Britains leading share index ended lower on Wednesday as financials slipped on waning hopes of a US plan to flush out toxic assets from banks and miners tracked weaker metal prices, but oil producers lent support. The FTSE 100 closed down 11.21 points, or 0.3 percent, at 3,900.25 after a choppy session that saw it trade in the 3,852.96 to 3,939.16 band.
The UK benchmark is down 12 percent this year but still remains about 12.7 percent higher than its low, hit on March 9. "Its a pretty directionless market," said Philip Gillett, a sales trader at IG Index. "Its such an uncertainty with whats happening to the Geithner plan whether its going to work. It sounds very good in theory ... but its going into uncharted territory. We cant be sure its going to work."
Financials were weaker despite reassurance from US President Barack Obama that his teams effort to revive the worlds largest economy was starting to work.
HSBC, Royal Bank of Scotland and Standard Chartered lost between 2.4 percent and 4.4 percent. Barclays and Lloyds Banking Group gained 4.8 percent and 6.6 percent, respectively.

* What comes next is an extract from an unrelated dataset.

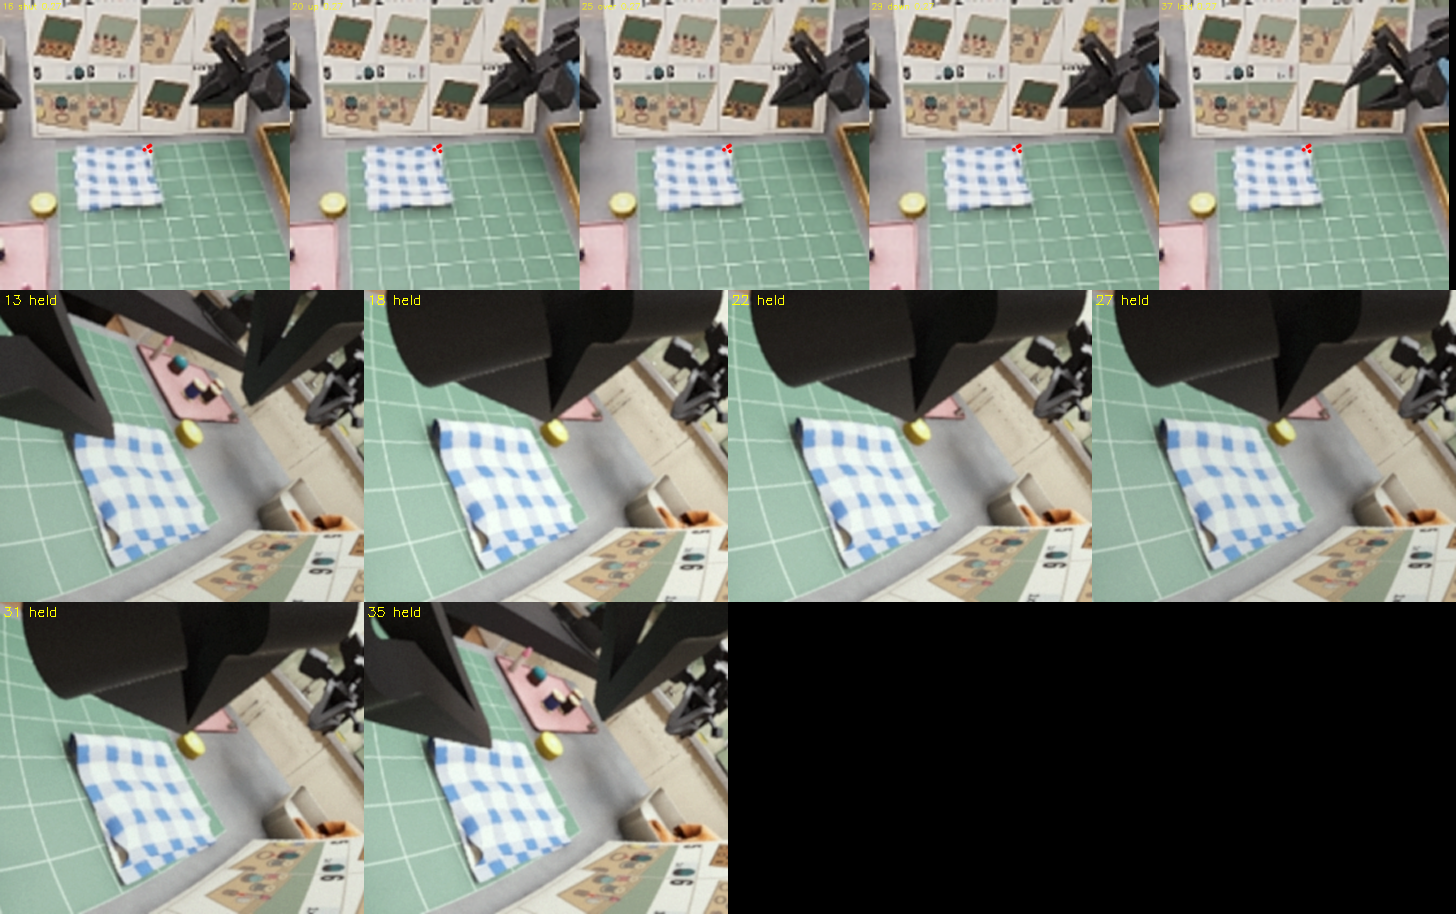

Life insurers also slipped. Legal & General closed down 7.2 percent after it halved its full-year dividend, while Aviva shed 11.6 percent after going ex-dividend. New orders for long-last US manufactured goods rose in February for the first time in seven months, while sales of newly built US single-family homes unexpectedly rose at their fastest pace in 10 months in February. The economic picture in the UK remained glum.
British retail sales fell more sharply than expected in March and stores are just as gloomy about their prospects for the coming months, a survey showed. Britain suffered its first failed government bond auction since 2002 after bids fell more than 100 million pounds short of the 1.75 billion the government was trying to raise.
Weaker base metal prices pulled miners lower. Anglo American, Kazakhmys, BHP Billiton, Rio Tinto and Eurasian Natural Resources dropped between 1 percent and 4.3 percent. A downgrade to "sell" from "hold" from RBS also weighed on Anglo American. Smiths Group topped the FTSE 100 fallers list, down more than 14 percent after the technology company said underlying pretax profit fell 17 percent. Oil majors added most points to the index, with BP up 1 percent and Royal Dutch Shell rising 2.5 percent.
Defensive stocks, such as utilities, food producers and drugmakers, were in demand. National Grid, Unilever and Scottish & Southern Energy advanced between 1.5 percent and 3.6 percent. GlaxoSmithKline added 2.8 percent. The drugmaker plans to take a significant stake in Aspen Pharmacare Holdings Ltd to strengthen its partnership with the South African drugmaker, people familiar with the situation said.